To determine the angle at which the car should be in Spymaster Paul's sights when the packet is released, we can use trigonometry.
Let's break down the given information:
1. The helicopter is flying horizontally at a constant speed of 215 km/h.
2. The car is traveling at a speed of 155 km/h.
3. The car is 78.0 m below the helicopter.
To find the angle, we need to consider the horizontal and vertical components of the motion.
Horizontal Component:
Both the helicopter and the car are moving horizontally.

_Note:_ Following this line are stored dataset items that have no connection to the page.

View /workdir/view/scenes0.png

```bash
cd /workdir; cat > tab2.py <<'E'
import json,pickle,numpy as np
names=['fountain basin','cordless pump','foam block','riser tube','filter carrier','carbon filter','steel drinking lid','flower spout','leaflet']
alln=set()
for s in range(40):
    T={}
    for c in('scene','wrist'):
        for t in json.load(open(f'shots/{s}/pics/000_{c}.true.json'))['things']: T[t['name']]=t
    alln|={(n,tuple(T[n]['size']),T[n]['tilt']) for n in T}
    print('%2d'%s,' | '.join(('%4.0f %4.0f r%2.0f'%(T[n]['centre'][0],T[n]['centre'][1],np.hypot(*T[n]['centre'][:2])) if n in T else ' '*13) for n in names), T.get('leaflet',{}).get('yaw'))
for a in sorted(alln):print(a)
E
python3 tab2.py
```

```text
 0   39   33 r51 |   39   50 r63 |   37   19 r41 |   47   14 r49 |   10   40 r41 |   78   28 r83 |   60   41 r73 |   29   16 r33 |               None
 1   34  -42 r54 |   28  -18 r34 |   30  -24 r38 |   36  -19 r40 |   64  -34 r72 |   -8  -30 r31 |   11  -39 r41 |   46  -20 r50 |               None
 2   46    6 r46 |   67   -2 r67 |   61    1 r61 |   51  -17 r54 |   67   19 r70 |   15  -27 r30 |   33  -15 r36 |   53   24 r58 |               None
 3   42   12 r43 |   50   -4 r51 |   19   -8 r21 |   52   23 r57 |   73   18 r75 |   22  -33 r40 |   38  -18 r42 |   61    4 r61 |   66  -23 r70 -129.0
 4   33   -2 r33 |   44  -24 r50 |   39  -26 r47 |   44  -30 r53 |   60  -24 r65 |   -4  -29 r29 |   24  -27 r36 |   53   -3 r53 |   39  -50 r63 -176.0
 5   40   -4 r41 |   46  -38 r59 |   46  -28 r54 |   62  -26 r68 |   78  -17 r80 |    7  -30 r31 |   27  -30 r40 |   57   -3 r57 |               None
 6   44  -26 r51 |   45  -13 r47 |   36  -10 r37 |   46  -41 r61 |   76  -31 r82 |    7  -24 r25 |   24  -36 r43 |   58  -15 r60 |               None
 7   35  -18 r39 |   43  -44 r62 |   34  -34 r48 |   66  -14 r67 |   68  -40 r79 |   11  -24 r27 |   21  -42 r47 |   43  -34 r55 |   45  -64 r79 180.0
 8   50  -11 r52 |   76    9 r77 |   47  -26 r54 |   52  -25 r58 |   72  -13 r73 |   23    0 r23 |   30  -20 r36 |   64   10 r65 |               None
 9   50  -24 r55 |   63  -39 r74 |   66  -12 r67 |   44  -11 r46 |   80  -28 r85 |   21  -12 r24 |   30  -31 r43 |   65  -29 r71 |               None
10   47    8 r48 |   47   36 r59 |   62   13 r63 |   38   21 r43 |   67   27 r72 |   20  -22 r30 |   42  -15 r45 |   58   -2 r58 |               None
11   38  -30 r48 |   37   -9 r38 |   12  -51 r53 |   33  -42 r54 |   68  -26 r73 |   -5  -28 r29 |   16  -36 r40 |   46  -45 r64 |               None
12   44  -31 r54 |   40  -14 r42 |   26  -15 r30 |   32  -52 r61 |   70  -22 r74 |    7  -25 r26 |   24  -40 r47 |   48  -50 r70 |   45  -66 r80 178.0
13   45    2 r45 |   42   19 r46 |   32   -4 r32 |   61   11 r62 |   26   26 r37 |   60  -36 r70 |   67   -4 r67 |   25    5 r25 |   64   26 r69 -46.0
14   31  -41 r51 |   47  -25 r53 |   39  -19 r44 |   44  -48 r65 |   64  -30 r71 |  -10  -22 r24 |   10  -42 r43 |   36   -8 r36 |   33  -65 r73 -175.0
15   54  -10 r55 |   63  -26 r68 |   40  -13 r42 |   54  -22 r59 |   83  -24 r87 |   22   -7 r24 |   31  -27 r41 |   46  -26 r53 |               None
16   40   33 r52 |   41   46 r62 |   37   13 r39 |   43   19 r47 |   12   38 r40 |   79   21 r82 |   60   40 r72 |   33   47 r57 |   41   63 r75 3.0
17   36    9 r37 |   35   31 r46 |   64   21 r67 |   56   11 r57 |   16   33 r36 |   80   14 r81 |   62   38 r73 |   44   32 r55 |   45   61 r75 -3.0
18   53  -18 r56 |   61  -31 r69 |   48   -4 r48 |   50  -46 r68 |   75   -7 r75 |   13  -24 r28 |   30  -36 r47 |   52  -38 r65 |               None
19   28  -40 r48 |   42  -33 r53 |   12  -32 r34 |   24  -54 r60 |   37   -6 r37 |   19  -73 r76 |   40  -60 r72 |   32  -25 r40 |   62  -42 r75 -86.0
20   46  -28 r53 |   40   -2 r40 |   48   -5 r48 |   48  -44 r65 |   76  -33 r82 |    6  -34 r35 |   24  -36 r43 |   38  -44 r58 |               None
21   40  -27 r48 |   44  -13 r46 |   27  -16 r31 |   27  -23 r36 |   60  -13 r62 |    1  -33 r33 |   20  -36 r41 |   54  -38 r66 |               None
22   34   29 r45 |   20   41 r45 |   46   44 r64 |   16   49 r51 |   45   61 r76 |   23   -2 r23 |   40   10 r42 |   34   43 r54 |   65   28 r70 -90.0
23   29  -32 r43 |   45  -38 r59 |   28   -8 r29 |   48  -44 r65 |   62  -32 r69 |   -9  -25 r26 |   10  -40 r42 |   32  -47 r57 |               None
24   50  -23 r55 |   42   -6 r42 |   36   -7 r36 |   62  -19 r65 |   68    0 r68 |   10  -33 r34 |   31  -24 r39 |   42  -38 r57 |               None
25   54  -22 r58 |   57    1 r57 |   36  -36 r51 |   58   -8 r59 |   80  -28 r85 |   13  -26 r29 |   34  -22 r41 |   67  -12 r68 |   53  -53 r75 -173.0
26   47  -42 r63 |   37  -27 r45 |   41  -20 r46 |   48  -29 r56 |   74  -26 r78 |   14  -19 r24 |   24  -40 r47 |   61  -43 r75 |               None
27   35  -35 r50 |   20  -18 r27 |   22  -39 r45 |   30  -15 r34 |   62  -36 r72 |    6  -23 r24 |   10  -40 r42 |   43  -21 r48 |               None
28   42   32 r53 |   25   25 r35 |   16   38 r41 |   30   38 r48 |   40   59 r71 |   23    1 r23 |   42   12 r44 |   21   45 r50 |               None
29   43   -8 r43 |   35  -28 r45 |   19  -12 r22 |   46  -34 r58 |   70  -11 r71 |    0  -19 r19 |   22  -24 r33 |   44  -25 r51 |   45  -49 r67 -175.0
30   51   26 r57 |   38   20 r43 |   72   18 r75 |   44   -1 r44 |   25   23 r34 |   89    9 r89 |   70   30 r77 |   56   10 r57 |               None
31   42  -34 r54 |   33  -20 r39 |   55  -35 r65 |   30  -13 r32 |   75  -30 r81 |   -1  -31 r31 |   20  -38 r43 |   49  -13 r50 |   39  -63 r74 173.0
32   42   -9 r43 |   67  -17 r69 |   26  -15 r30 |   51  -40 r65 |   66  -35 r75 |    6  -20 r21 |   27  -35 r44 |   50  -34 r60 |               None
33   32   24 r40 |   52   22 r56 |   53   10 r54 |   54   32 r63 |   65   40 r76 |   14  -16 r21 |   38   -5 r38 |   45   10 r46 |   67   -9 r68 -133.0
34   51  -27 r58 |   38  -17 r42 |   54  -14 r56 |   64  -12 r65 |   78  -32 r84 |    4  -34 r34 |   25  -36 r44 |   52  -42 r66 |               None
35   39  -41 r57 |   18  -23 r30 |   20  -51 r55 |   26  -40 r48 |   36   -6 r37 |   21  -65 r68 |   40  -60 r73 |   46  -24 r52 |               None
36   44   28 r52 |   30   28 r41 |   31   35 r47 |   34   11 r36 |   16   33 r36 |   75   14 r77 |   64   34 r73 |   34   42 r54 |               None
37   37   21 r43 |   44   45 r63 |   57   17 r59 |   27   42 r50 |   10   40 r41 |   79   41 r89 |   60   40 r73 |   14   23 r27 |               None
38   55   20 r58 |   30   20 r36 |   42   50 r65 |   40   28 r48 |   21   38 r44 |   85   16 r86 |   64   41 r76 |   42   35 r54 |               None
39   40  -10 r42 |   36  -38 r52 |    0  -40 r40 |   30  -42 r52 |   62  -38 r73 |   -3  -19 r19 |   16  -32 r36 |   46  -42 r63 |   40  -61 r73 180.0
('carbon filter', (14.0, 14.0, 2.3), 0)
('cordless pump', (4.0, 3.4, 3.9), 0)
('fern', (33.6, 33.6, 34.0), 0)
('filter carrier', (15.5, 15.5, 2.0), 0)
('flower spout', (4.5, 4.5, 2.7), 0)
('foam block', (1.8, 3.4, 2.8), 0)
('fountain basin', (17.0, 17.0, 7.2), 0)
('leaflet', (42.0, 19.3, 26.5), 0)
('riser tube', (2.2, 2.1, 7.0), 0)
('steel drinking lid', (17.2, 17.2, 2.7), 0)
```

Since there is no vertical acceleration, the horizontal component of the helicopter's velocity will remain constant at 215 km/h.
Vertical Component:
The vertical component of the car's velocity is negligible since it is traveling on a level highway.
Now, let's calculate the time it takes for the packet to fall from the helicopter to the car:
The distance between the helicopter and the car is constant, regardless of their speeds. Therefore, we can consider the horizontal distance covered by the helicopter to be the same as the vertical distance covered by the packet.
Using the formula for distance, speed, and time: distance = speed x time
The time taken by the packet to fall 78.0 m can be calculated as:
78.0 m = 0 m/s (initial vertical velocity of the packet) x time + (1/2) x 9.8 m/s² (acceleration due to gravity) x time²
Simplifying the equation, we get:
78.0 m = (1/2) x 9.8 m/s² x time²
Solving for time, we find:
time² = (2 x 78.0 m) / 9.8 m/s²
time² = 15.9184 s²
time ≈ 3.9896 s (approximated to 4 decimal places)
Now, let's calculate the horizontal distance covered by the car during this time:
The horizontal distance covered by the car is given by the product of its velocity and the time:
horizontal distance = velocity x time
horizontal distance = 155 km/h x (3.9896 s/3600 s) (converting km/h to m/s)
Simplifying the equation, we find:
horizontal distance ≈ 43.439 meters
Finally, we can calculate the angle at which the car should be in Spymaster Paul's sights when the packet is released:
Using the tangent function: tan(theta) = opposite/adjacent
tan(theta) = 78.0 m / 43.439 m
Taking the inverse tangent (arctan) of both sides to isolate theta:
theta ≈ arctan(78.0 m / 43.439 m)
After calculating this, we find that the angle is approximately 60.91 degrees (rounded to two decimal places).
Therefore, Spymaster Paul should aim the car at an angle of approximately 60.91 degrees to the horizontal when releasing the packet.